▎ 摘　　要

The superstructure composed of various functional building units is promising nanostructure for lithium-ion batteries (LIBs) anodes with extreme volume change and structure instability, such as silicon-based materials. Here, a top-down route to fabricate Si/SiO2@graphene superstructure is demonstrated through reducing silicalite-1 with magnesium reduction and depositing carbon layers. The successful formation of superstructure lies on the strong 3D network formed by the bridged-SiO2 matrix coated around silicon nanoparticles. Furthermore, the mesoporous Si/SiO2 with amorphous bridged SiO2 facilitates the deposition of graphene layers, resulting in excellent structural stability and high ion/electron transport rate.
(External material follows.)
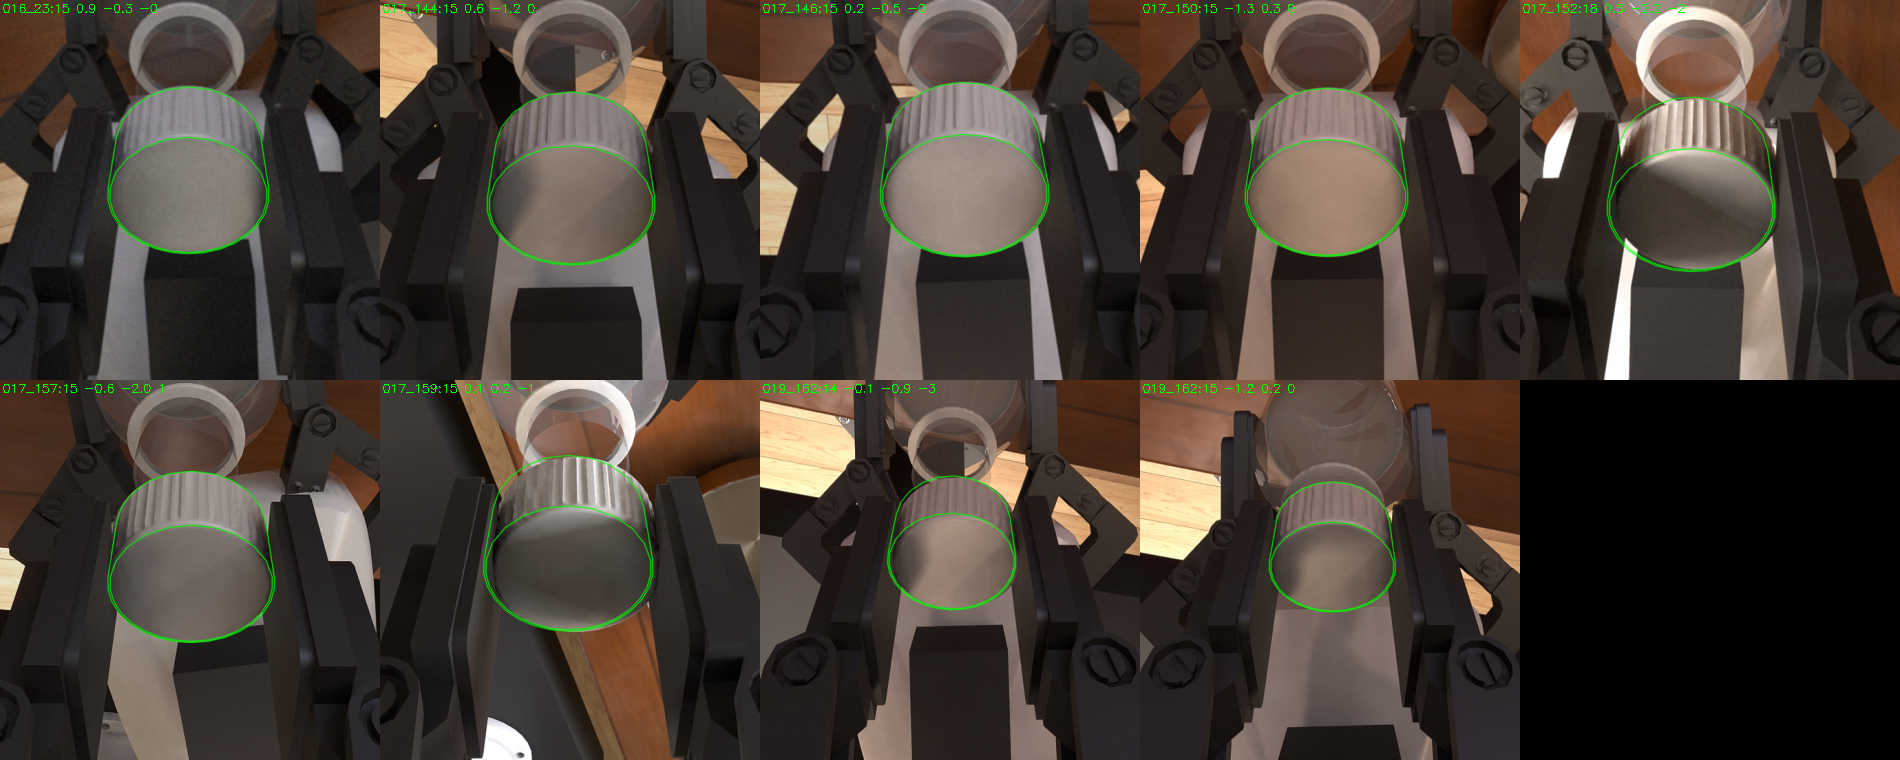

The optimized Si/SiO2@graphene superstructure anode delivers an outstanding cycling life for approximate to 1180 mAh g(-1) at 2 A g(-1) over 500 cycles, excellent rate capability for approximate to 908 mAh g(-1) at 12 A g(-1), great areal capacity for approximate to 7 mAh cm(-2) at 0.5 mA cm(-2), and extraordinary mechanical stability. A full cell test using LiFePO4 as the cathode manifests a high capacity of 134 mAh g(-1) after 290 loops. More notably, a series of technologies disclose that the Si/SiO2@graphene superstructure electrode can effectively maintain the film between electrode and electrolyte in LIBs. This design of Si/SiO2@graphene superstructure elucidates a promising potential for commercial application in high-performance LIBs.